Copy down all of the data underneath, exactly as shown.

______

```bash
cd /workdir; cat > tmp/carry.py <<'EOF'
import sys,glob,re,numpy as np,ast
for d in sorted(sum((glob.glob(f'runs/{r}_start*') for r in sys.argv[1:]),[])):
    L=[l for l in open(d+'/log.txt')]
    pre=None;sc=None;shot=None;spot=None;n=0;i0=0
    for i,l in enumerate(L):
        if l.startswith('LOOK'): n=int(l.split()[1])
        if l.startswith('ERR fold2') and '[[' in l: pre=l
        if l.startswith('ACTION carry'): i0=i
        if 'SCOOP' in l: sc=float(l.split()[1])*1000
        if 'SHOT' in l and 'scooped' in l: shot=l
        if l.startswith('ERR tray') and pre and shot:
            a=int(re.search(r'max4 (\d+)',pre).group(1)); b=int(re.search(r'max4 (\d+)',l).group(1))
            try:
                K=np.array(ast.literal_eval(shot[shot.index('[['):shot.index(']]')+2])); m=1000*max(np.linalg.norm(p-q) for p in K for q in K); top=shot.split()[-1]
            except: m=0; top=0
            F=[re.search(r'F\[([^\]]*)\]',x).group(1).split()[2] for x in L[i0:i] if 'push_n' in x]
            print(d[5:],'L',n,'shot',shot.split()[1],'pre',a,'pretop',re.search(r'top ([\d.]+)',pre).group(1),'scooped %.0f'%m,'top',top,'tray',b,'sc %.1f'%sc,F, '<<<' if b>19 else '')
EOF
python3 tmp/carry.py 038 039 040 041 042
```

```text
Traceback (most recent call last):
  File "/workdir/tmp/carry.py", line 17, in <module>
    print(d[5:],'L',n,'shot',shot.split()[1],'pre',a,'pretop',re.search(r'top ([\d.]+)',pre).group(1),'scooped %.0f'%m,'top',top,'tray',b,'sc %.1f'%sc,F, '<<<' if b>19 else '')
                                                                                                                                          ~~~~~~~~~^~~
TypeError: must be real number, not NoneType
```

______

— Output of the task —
```bash
cd /workdir; cat > tmp/carry.py <<'EOF'
import sys,glob,re,numpy as np,ast
for d in sorted(sum((glob.glob(f'runs/{r}_start*') for r in sys.argv[1:]),[])):
    L=[l for l in open(d+'/log.txt')]
    pre=None;sc=None;shot=None;spot=None;n=0;i0=0
    for i,l in enumerate(L):
        if l.startswith('LOOK'): n=int(l.split()[1])
        if l.startswith('ERR fold2') and '[[' in l: pre=l
        if l.startswith('ACTION carry'): i0=i
        if 'SCOOP' in l: sc=float(l.split()[1])*1000
        if 'SHOT' in l and 'scooped' in l: shot=l
        if l.startswith('ERR tray') and pre and shot:
            a=int(re.search(r'max4 (\d+)',pre).group(1)); b=int(re.search(r'max4 (\d+)',l).group(1))
            try:
                K=np.array(ast.literal_eval(shot[shot.index('[['):shot.index(']]')+2])); m=1000*max(np.linalg.norm(p-q) for p in K for q in K); top=shot.split()[-1]
            except: m=0; top=0
            F=[re.search(r'F\[([^\]]*)\]',x).group(1).split()[2] for x in L[i0:i] if 'push_n' in x]
            print(d[5:],'L',n,'shot',shot.split()[1],'pre',a,'pretop',re.search(r'top ([\d.]+)',pre).group(1),'scooped %.0f'%m,'top',top,'tray',b,'sc %.1f'%sc,F, '<<<' if b>19 else '')
EOF
python3 tmp/carry.py 038 039 040 041 042
```

```text
Traceback (most recent call last):
  File "/workdir/tmp/carry.py", line 17, in <module>
    print(d[5:],'L',n,'shot',shot.split()[1],'pre',a,'pretop',re.search(r'top ([\d.]+)',pre).group(1),'scooped %.0f'%m,'top',top,'tray',b,'sc %.1f'%sc,F, '<<<' if b>19 else '')
                                                                                                                                          ~~~~~~~~~^~~
TypeError: must be real number, not NoneType
```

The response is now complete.